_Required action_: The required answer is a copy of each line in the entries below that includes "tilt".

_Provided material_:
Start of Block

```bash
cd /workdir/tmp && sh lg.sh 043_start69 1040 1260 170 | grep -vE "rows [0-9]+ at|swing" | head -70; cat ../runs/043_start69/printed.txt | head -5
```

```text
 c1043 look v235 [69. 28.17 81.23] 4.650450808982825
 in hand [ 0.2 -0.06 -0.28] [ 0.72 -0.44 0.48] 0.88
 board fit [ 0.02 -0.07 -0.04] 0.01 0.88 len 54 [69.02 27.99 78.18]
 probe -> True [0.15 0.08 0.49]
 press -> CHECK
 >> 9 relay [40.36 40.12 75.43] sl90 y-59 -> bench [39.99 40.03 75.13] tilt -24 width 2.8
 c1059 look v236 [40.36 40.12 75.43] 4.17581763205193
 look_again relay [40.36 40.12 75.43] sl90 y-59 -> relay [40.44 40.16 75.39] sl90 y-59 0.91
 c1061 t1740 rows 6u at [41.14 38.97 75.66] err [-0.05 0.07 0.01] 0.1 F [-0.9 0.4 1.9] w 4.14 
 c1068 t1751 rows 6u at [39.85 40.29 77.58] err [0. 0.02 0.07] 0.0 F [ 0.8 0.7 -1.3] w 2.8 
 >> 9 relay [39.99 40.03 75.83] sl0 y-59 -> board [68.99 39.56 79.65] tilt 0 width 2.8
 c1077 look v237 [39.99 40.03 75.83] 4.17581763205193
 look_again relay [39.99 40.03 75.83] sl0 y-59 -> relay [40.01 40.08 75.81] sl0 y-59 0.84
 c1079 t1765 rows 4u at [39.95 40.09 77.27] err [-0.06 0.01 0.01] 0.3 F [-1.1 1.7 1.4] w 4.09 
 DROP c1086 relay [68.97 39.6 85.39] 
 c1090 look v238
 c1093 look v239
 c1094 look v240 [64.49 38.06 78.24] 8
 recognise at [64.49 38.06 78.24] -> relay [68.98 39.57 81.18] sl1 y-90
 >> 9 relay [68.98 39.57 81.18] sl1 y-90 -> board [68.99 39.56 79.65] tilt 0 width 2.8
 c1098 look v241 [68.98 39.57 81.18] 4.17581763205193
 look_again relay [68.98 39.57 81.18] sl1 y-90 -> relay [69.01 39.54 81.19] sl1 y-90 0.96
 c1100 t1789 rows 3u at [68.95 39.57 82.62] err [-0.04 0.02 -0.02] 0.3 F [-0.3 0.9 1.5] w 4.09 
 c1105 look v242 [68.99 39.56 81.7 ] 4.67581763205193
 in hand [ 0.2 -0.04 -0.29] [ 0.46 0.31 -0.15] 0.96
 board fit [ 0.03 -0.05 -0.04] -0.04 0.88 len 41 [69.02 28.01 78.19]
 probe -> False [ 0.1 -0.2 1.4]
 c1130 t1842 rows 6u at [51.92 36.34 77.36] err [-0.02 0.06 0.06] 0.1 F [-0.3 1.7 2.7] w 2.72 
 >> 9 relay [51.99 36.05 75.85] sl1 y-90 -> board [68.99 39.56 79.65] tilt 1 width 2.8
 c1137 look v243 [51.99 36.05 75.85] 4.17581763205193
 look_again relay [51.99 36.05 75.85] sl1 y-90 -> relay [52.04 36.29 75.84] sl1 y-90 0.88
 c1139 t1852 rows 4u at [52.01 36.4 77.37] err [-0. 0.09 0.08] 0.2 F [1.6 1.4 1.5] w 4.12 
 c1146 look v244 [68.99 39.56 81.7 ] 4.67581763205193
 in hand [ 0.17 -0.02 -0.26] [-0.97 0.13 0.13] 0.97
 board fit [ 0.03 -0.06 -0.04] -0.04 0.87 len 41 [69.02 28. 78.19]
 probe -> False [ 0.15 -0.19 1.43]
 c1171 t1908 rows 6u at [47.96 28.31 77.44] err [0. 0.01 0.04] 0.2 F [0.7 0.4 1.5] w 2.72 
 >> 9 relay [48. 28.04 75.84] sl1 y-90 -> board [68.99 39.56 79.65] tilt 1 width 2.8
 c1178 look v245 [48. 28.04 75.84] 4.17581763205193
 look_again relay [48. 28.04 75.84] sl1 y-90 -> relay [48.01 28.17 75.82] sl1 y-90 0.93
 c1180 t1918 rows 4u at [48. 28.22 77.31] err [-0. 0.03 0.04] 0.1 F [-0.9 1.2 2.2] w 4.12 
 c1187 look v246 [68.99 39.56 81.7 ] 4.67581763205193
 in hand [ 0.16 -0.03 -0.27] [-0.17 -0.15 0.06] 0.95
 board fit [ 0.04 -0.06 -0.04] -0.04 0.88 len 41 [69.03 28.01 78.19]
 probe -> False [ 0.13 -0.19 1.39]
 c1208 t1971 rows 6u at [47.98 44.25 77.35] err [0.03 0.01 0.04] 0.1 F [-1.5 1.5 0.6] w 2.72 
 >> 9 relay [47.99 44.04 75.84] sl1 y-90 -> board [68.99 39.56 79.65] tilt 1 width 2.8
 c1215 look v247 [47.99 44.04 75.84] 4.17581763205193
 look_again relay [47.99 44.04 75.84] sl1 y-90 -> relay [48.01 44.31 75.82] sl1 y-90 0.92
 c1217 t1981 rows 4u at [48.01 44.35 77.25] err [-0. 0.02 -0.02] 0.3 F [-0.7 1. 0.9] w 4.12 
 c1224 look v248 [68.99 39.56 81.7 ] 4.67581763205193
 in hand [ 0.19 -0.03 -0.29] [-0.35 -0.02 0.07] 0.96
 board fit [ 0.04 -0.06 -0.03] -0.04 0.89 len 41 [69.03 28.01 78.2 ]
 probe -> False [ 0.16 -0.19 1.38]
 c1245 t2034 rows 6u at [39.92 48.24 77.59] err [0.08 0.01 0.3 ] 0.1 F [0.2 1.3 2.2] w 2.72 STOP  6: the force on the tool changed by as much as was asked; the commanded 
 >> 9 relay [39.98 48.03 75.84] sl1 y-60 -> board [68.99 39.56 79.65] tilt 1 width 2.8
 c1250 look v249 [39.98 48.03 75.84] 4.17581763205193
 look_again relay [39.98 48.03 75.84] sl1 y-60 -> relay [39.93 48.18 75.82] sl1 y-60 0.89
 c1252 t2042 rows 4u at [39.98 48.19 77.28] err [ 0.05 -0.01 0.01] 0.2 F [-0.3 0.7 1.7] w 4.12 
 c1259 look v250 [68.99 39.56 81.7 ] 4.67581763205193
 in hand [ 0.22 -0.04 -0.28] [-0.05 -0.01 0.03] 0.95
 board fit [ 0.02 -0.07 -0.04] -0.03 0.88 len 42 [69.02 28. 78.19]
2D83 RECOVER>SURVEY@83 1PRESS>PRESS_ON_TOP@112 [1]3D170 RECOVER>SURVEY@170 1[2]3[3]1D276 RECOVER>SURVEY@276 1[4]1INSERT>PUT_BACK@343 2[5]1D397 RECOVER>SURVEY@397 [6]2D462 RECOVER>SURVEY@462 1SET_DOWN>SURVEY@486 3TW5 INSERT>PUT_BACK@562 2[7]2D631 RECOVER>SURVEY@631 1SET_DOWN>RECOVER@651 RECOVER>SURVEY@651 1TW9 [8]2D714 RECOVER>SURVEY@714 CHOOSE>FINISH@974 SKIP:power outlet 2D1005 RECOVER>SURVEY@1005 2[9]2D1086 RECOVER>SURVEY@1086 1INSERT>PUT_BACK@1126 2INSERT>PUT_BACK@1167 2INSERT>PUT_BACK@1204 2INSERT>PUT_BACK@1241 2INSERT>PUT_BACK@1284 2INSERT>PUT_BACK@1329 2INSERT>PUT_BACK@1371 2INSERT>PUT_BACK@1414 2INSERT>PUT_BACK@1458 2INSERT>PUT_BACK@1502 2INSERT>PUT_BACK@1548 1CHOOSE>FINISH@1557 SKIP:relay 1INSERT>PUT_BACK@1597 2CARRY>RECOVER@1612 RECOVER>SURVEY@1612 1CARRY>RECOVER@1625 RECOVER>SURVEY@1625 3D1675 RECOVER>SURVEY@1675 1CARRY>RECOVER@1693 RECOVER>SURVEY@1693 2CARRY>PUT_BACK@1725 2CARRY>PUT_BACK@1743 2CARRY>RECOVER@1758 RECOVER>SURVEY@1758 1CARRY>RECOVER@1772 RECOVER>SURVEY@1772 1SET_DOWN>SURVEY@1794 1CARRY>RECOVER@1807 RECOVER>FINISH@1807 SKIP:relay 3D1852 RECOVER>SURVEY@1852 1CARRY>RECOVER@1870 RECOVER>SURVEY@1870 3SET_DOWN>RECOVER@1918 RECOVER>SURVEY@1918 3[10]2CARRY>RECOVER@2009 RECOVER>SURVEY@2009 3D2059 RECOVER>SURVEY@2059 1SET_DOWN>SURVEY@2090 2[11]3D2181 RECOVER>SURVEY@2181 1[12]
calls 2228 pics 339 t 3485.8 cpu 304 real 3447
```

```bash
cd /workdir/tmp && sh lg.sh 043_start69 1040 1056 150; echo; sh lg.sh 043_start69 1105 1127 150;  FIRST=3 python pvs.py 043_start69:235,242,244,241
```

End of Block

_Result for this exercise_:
 >> 9 relay [40.36 40.12 75.43] sl90 y-59 -> bench [39.99 40.03 75.13] tilt -24 width 2.8
 >> 9 relay [39.99 40.03 75.83] sl0 y-59 -> board [68.99 39.56 79.65] tilt 0 width 2.8
 >> 9 relay [68.98 39.57 81.18] sl1 y-90 -> board [68.99 39.56 79.65] tilt 0 width 2.8
 >> 9 relay [51.99 36.05 75.85] sl1 y-90 -> board [68.99 39.56 79.65] tilt 1 width 2.8
 >> 9 relay [48. 28.04 75.84] sl1 y-90 -> board [68.99 39.56 79.65] tilt 1 width 2.8
 >> 9 relay [47.99 44.04 75.84] sl1 y-90 -> board [68.99 39.56 79.65] tilt 1 width 2.8
 >> 9 relay [39.98 48.03 75.84] sl1 y-60 -> board [68.99 39.56 79.65] tilt 1 width 2.8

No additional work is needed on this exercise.